(Formerly called IRIN) Journalism from the heart of crises

Fearing the worst in Benghazi

Rebels at a check point on the road between Benghazi and Ras Lanouf. March 2011
Gratiane De Moustier/IRIN

Benghazi, Libya’s second largest city and seat of the opposition Libyan National Council, is bracing for the fall-out from fighting in Brega, 200km away, with residents warning they could suffer gas and electricity shortages.

“If Gaddafi [forces] should take Brega, we will find ourselves with no gas and electricity,” a local resident of Benghazi, who gave his name as Salar, told IRIN. It was unclear by 14 March whether government forces had overrun the town, with both sides claiming they were still in control of the area.
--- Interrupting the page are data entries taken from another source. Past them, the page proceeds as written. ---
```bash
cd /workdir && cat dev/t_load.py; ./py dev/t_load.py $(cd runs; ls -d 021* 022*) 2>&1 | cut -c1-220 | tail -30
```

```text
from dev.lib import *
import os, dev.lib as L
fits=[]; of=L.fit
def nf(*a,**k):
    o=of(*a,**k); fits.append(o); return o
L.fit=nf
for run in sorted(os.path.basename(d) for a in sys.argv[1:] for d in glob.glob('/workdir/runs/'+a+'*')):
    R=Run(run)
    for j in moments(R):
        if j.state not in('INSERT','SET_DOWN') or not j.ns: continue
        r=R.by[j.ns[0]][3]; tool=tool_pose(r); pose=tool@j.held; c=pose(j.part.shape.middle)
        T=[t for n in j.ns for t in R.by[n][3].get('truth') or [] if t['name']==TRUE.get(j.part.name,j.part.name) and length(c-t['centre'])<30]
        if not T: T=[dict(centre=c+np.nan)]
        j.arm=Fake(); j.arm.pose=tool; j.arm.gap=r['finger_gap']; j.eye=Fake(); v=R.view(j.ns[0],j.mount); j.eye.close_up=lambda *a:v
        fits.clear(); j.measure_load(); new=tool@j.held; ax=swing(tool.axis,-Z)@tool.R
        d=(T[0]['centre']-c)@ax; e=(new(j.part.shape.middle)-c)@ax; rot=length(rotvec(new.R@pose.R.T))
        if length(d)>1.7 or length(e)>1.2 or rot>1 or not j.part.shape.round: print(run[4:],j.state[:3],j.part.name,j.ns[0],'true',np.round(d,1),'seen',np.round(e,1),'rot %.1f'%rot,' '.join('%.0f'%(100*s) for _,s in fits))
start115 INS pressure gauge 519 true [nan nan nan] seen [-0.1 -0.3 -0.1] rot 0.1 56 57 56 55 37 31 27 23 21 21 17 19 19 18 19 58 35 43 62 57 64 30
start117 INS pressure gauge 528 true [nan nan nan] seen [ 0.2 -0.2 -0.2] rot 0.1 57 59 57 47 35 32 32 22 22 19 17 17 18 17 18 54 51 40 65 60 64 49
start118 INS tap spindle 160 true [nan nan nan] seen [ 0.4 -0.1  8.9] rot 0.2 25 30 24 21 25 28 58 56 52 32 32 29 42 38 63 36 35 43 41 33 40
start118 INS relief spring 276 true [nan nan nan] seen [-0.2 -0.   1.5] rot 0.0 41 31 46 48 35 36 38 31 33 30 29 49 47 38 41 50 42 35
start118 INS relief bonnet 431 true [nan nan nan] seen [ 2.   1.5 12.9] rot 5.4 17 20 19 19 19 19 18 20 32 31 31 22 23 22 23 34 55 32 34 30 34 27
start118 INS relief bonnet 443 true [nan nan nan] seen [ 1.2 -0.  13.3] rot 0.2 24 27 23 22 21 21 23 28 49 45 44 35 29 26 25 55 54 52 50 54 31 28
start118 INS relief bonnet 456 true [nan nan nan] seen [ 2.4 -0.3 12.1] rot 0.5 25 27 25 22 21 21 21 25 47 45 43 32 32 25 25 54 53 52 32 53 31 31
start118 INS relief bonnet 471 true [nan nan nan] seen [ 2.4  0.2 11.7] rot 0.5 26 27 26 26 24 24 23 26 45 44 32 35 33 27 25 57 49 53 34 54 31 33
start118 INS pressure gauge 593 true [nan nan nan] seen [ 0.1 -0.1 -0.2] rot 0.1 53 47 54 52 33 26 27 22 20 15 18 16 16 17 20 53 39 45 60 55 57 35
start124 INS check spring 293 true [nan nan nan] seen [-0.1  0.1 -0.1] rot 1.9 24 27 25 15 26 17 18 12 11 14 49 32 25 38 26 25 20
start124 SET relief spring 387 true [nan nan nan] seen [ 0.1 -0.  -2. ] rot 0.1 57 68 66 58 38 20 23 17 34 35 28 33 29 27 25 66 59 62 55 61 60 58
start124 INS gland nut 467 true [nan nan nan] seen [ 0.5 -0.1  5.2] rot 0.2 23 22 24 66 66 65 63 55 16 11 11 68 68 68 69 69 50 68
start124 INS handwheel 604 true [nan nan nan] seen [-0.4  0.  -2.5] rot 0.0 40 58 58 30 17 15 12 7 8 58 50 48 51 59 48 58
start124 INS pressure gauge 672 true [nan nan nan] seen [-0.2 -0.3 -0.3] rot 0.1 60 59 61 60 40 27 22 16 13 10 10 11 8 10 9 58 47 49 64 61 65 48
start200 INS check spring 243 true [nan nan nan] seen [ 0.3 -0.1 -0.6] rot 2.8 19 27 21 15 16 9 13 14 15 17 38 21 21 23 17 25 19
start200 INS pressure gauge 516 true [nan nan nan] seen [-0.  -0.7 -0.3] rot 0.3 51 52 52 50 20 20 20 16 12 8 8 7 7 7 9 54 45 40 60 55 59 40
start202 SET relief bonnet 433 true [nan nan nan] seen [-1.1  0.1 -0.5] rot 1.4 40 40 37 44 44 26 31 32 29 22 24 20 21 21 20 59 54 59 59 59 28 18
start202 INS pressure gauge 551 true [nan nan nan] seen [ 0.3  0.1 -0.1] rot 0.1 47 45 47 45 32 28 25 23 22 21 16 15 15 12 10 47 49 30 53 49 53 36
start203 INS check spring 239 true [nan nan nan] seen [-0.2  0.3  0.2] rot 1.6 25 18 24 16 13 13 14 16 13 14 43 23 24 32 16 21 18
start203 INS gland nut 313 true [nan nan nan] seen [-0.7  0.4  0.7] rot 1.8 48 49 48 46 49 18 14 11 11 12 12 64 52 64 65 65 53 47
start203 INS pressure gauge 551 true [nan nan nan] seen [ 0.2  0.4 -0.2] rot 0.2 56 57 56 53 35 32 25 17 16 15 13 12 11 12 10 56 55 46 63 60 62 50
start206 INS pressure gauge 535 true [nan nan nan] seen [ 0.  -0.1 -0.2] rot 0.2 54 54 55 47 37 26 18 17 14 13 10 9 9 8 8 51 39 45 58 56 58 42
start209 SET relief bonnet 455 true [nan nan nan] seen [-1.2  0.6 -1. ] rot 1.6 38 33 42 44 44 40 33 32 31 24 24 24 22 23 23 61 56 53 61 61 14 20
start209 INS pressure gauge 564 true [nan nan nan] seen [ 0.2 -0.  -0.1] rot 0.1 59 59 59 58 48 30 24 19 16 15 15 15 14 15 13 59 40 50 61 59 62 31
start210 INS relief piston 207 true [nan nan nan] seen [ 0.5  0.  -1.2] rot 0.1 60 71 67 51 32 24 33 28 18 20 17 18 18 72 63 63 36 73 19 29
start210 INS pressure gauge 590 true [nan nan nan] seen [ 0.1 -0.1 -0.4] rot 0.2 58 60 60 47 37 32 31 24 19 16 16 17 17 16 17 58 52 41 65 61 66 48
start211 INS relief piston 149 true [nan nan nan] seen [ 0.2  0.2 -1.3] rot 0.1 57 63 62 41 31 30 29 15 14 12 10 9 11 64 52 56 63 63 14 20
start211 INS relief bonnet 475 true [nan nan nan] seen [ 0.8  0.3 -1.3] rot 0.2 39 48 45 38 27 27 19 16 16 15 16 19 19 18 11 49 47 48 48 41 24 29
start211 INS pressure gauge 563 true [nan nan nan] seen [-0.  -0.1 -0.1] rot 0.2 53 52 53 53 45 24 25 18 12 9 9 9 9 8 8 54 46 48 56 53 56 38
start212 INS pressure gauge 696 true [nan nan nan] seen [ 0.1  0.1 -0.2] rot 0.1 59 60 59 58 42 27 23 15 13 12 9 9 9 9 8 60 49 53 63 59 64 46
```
Observers warn that the fall of eastern towns like Brega could encourage government forces, which are battling retreating armed opposition fighters, to turn their guns on Benghazi. Should that happen, fighting would disrupt fuel and water supply lines, and affect operations at the port through which some aid has been arriving.

Schools in Benghazi are closed and many young men have gone to the front line, but residents still have access to medical treatment, and insist the city is safe.

There are numerous roadblocks manned by civilians wielding Kalashnikovs. “There is no problem of security in Benghazi,” said one resident. “The police are the people; the shooting you hear in the city is just an expression of our happiness to be free.”

In a city centre school more than 100 Libyan women gathered on 12 March to organize the collection of food and pack meals for fighters at the front, one lady said: “While I am here, my young son takes the road to the front line to help with food distribution for our soldiers. There is no food shortage, you should come and check our stores for yourself.”

Local officials claim the city has enough food to last about four months. Mufta Etwaleb of the Libyan Red Crescent said the price of bread had not changed since the city fell to opposition forces about three weeks ago, but most businesses had closed down.

But other locals said food prices had started to rise. Ahmed Al-Barsi, a shop owner, told IRIN on 13 March: “Foodstuffs are already [getting] scarce in many areas. The prices in Benghazi used to be low, but now, these prices are going up.”

Medical situation

So far, say aid workers, the local hospitals in Benghazi - Al Jalaa, Benghazi Medical Centre and Hawari - have handled the situation “fairly well”, but have reported a shortage of nurses and medicine.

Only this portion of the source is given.